Longtime friend Don Ritchie, who was commissioned to build the new dealership off Wilbur Avenue, remembers how their friendship evolved from a meeting in a Dale Carnegie course in the mid-1960s.

"We just got to know each other and work together," Ritchie recalled Tuesday. "I bought my first pickup from him."

The friends took trips together out of town and held longstanding wagers over whose team would have the better football season: Brotherton's beloved Cougars or Ritchie's Oregon State University Beavers.

"We were good for each other," Ritchie quipped. "He brought me out of my shell a little bit, and I kept him from getting too far into trouble. He had a lot of fun but he also had a lot of compassion for people."

Seattle Times Publisher Frank Blethen became friends with Brotherton shortly after arriving in Walla Walla in 1975 to become publisher of the Union-Bulletin, according to a story on Brotherton in The Times. The two were frequent companions at Cougar games over the years. They traveled twice together to Pac-10 basketball tournaments and stayed close during Brotherton's illness.

"Biff was one of those guys who are bigger than life -- big passion, big sense of humor, loved to be around people, loved the attention," Blethen said in the article. Behind the outgoing persona, he added, there was also was another side, that of a sensitive listener and valuable confidant.

That's the part, Swanson said, that helped guide his children.

"He has helped me make every life decision I've ever made," she said. "He's been my conscience. He's been my springboard. He's helped me see both sides of situations."

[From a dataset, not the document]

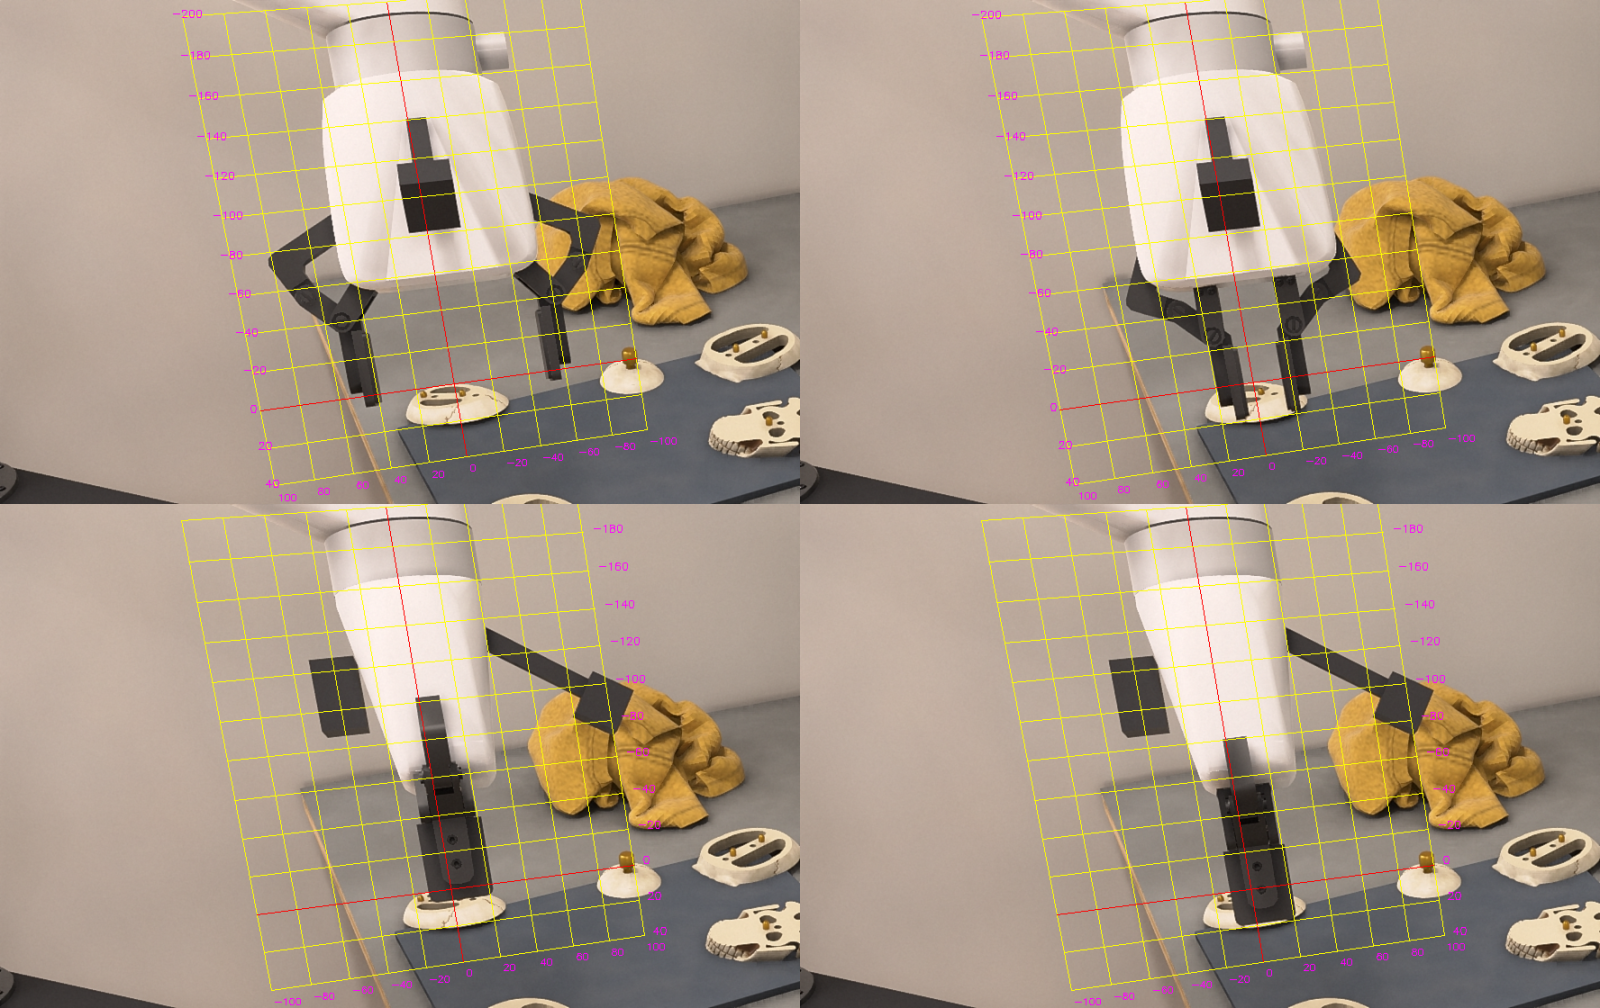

When he was diagnosed with multiple myeloma about 2 1/2 years ago spending time with family, including wife Leslie, seemed even more important, daughter Kari Brotherton told The Times. He bought a vacation home on Camano Island where he could teach his nine grandchildren to fish. "He taught the kids card games -- Go Fish and Old Maid -- and they played right to the end, even if he was struggling," she said.

He is survived by his wife, Leslie; sons Brad Brotherton of Mercer Island, Rob Brotherton of Bellevue and David Brotherton of Los Angeles: daughters, Beth Swanson of Walla Walla and Kari Brotherton of Seattle; a sister, Terry Terhune of Sisters, Ore.; and nine grandchildren.

A celebration of Brotherton's life is planned for 4-7 p.m. Jan. 14 at the Hyatt at Olive 8, 1635 Eighth Ave., Seattle. A private family memorial also is planned.

Remembrances may be made to Fred Hutchinson Cancer Research Center, J5-200, P.O. Box 19024, Seattle, WA 98109 for multiple myeloma research, or to the Washington State University Athletic Foundation, P.O. Box 641602, Pullman WA 99164-1602.